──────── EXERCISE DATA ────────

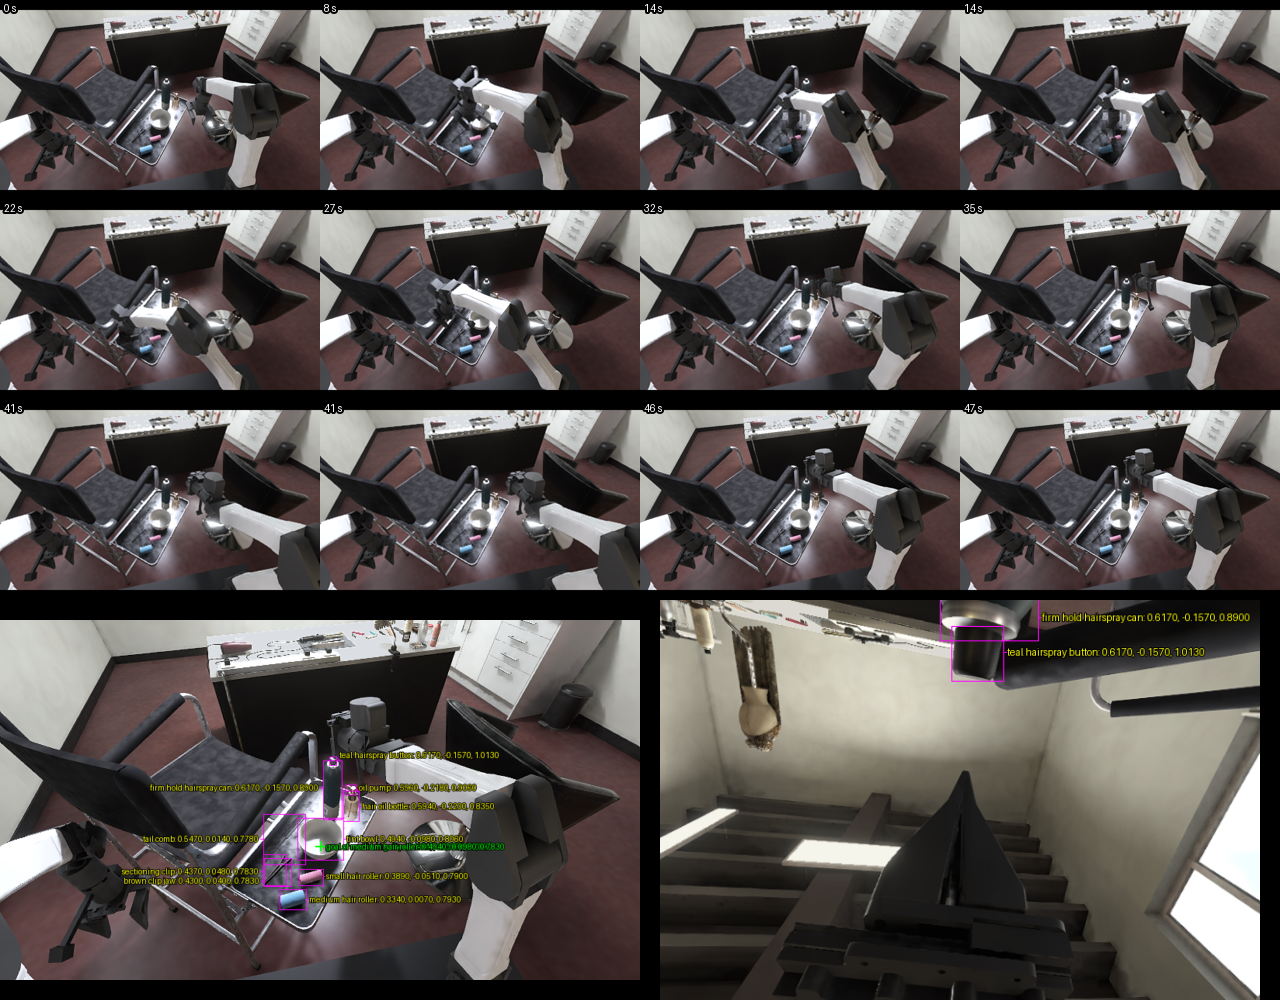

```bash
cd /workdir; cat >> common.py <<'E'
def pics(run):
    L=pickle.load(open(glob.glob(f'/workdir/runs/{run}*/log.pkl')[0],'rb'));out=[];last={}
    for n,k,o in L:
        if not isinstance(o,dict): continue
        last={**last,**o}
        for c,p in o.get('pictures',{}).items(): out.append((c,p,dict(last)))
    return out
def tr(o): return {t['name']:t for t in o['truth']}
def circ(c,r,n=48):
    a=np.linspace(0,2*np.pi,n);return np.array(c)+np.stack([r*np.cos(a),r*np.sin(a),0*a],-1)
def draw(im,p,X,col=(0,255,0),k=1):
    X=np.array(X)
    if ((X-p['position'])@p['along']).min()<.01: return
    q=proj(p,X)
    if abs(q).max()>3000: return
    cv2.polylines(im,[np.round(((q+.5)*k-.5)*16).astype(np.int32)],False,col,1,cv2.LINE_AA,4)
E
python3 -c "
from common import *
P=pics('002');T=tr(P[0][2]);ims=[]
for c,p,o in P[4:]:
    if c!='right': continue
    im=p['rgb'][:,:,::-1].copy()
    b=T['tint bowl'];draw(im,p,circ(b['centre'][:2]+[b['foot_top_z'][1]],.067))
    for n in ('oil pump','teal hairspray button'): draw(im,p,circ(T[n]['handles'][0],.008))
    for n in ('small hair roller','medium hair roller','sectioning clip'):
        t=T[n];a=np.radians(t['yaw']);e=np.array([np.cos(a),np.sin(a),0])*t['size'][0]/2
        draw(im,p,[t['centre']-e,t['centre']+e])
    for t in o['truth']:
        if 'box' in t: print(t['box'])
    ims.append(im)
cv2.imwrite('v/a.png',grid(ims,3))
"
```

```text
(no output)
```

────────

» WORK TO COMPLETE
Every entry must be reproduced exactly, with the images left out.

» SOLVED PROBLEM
```bash
cd /workdir; cat >> common.py <<'E'
def pics(run):
    L=pickle.load(open(glob.glob(f'/workdir/runs/{run}*/log.pkl')[0],'rb'));out=[];last={}
    for n,k,o in L:
        if not isinstance(o,dict): continue
        last={**last,**o}
        for c,p in o.get('pictures',{}).items(): out.append((c,p,dict(last)))
    return out
def tr(o): return {t['name']:t for t in o['truth']}
def circ(c,r,n=48):
    a=np.linspace(0,2*np.pi,n);return np.array(c)+np.stack([r*np.cos(a),r*np.sin(a),0*a],-1)
def draw(im,p,X,col=(0,255,0),k=1):
    X=np.array(X)
    if ((X-p['position'])@p['along']).min()<.01: return
    q=proj(p,X)
    if abs(q).max()>3000: return
    cv2.polylines(im,[np.round(((q+.5)*k-.5)*16).astype(np.int32)],False,col,1,cv2.LINE_AA,4)
E
python3 -c "
from common import *
P=pics('002');T=tr(P[0][2]);ims=[]
for c,p,o in P[4:]:
    if c!='right': continue
    im=p['rgb'][:,:,::-1].copy()
    b=T['tint bowl'];draw(im,p,circ(b['centre'][:2]+[b['foot_top_z'][1]],.067))
    for n in ('oil pump','teal hairspray button'): draw(im,p,circ(T[n]['handles'][0],.008))
    for n in ('small hair roller','medium hair roller','sectioning clip'):
        t=T[n];a=np.radians(t['yaw']);e=np.array([np.cos(a),np.sin(a),0])*t['size'][0]/2
        draw(im,p,[t['centre']-e,t['centre']+e])
    for t in o['truth']:
        if 'box' in t: print(t['box'])
    ims.append(im)
cv2.imwrite('v/a.png',grid(ims,3))
"
```

```text
(no output)
```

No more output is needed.